Best Pointless Use Of A Pointless Celebrity Award
Oh look, T-Mobile scores another honor for its Unlimited Moves spot featuring Justin Bieber, Rob Gronkowski and, for some reason, Terrell Owens. Framing the Biebs as a “Celebration Expert” commenting on various celebrations, the spot could have made the exact same impact without Bieber and Terrell Owens. Had they just built the ad around Gronkowski it would have been far more amusing and memorable. Further, they could have used only Bieber and Gronkowski, and foregone Owens, who was an ass while an active player and who’s been out of the NFL and the public eye for six years. That would have saved T-Mobile plenty of money and made the same impact.
The Water Cooler Winner
There were plenty of candidates for the top spot in a year that offered, in my opinion, a fairly lukewarm crop of ads. Though it initially looked like another lame FoxSports in-game promotion ad, Tide’s spot featuring Terry Bradshaw, a viral stain, Rob Gronkowski (again!) and an unexpected but wonderfully droll appearance by Jeffrey Tambor was pretty amusing if a bit too long. That the brand reinforced it late in the 4th quarter, with an equally well-done follow-up :15 spot, scored some extra points for brand reinforcement. I liked the Squarespace ad with John Malkovich, though the :60 that ran online was far more effective than the :30 that actually aired during the game. Bai Brands’ spot with Christopher Walken speaking the lyrics to Justin Timberlake’s “Bye Bye Bye” while Timberlake watches from the other side of the couch was good for a laugh early in the game. 84 Lumber and AirBnB went political and grabbed attention with spots that, while gripping, were also a bit heavy handed.

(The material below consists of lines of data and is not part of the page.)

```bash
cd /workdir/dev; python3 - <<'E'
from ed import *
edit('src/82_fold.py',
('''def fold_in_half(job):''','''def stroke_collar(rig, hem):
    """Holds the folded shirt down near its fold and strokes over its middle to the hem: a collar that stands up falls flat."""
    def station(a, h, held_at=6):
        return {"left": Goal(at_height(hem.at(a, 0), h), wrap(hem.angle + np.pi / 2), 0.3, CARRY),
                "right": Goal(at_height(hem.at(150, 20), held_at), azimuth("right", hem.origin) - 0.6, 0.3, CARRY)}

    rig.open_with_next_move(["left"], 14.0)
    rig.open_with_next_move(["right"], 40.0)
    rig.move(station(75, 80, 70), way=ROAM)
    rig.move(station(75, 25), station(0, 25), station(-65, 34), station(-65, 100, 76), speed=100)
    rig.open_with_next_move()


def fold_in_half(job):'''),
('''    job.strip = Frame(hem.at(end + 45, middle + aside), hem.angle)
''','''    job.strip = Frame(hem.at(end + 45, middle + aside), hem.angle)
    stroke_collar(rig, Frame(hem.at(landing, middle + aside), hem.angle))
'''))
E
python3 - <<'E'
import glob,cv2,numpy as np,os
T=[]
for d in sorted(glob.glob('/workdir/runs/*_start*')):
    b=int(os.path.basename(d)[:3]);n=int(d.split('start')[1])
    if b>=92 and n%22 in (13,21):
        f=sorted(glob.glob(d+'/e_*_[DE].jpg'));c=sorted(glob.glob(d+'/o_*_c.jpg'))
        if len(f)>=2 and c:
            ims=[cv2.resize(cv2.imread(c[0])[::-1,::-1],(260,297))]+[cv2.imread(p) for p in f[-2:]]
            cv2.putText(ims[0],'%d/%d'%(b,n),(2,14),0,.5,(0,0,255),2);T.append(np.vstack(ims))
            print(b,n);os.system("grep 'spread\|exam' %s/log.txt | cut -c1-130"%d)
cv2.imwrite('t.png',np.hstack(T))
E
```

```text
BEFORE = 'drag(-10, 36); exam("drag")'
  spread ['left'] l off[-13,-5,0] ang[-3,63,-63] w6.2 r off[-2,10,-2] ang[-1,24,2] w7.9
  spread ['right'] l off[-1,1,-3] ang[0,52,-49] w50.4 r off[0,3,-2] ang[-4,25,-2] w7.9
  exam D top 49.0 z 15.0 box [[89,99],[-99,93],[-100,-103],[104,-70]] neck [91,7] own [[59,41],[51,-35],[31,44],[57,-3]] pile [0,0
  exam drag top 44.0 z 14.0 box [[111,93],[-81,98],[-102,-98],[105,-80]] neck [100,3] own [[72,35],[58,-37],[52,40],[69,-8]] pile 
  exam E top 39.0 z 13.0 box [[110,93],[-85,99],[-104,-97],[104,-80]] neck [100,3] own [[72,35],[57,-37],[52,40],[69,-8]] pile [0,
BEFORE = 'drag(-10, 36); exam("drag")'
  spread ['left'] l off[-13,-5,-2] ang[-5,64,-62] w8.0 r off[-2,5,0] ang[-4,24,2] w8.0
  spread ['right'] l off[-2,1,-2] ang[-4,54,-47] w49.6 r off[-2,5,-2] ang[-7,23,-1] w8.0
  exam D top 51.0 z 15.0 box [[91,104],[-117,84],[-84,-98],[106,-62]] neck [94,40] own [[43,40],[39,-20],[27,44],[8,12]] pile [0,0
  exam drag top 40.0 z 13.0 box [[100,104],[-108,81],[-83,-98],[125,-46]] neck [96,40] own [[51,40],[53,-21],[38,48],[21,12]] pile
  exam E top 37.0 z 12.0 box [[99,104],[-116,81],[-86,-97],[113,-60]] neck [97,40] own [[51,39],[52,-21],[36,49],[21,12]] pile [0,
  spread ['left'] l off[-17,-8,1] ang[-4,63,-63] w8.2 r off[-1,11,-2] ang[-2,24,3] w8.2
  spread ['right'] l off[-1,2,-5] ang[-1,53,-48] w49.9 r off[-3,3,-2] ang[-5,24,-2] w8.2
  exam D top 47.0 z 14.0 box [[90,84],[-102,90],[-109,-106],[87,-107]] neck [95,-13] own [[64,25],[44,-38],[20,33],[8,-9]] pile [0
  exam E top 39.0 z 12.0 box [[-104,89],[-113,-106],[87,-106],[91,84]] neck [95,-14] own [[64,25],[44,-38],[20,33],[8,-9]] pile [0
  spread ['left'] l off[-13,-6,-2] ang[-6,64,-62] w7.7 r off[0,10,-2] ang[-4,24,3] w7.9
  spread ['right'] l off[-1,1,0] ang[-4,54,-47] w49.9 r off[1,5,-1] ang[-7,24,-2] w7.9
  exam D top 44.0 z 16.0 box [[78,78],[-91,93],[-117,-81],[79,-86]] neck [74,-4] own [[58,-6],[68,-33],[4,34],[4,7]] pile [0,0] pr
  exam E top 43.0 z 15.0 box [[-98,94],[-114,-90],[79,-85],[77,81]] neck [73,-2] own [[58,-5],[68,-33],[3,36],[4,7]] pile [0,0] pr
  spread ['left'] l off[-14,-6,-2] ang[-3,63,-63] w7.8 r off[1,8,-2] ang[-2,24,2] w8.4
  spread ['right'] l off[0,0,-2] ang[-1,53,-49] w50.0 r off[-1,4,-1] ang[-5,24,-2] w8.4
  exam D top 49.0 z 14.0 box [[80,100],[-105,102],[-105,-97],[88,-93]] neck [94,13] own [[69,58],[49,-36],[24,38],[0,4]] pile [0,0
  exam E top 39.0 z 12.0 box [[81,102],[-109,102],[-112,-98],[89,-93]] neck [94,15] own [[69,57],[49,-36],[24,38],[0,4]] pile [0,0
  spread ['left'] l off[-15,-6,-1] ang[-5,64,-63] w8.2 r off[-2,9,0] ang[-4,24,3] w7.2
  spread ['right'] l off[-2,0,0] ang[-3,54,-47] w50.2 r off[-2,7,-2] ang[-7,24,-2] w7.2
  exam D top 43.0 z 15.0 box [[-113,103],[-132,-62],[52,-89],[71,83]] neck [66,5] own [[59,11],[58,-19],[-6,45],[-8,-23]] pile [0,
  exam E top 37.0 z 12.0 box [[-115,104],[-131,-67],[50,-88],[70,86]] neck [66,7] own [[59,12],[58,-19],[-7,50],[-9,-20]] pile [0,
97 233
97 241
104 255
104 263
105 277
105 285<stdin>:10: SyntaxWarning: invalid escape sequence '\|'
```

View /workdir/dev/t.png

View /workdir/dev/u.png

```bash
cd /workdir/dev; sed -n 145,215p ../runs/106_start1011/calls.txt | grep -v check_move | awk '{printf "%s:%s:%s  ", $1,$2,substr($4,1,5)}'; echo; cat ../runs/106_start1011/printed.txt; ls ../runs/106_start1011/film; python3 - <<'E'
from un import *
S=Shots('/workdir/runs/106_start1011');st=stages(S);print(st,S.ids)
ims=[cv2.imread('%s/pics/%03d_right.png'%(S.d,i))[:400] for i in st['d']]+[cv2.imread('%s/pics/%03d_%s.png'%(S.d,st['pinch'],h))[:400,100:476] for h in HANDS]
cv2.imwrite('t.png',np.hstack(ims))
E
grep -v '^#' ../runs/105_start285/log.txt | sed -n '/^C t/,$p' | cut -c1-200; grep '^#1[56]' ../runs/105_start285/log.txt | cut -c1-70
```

But the spot that I think will be talked about the most around the watercolor on Monday was the It’s A 10 Hair Care spot featuring a soft political jab, humor and just enough weirdness to make it memorable beyond the equally memorable game.
So, there ya’ go…my take on the Super Bowl ads for 2017. Some good, some bad, some creative, some cliché. Feel free to leave your thoughts, picks, pans, favorites and failures in the comments. And, until then, when does the 2017 football season start?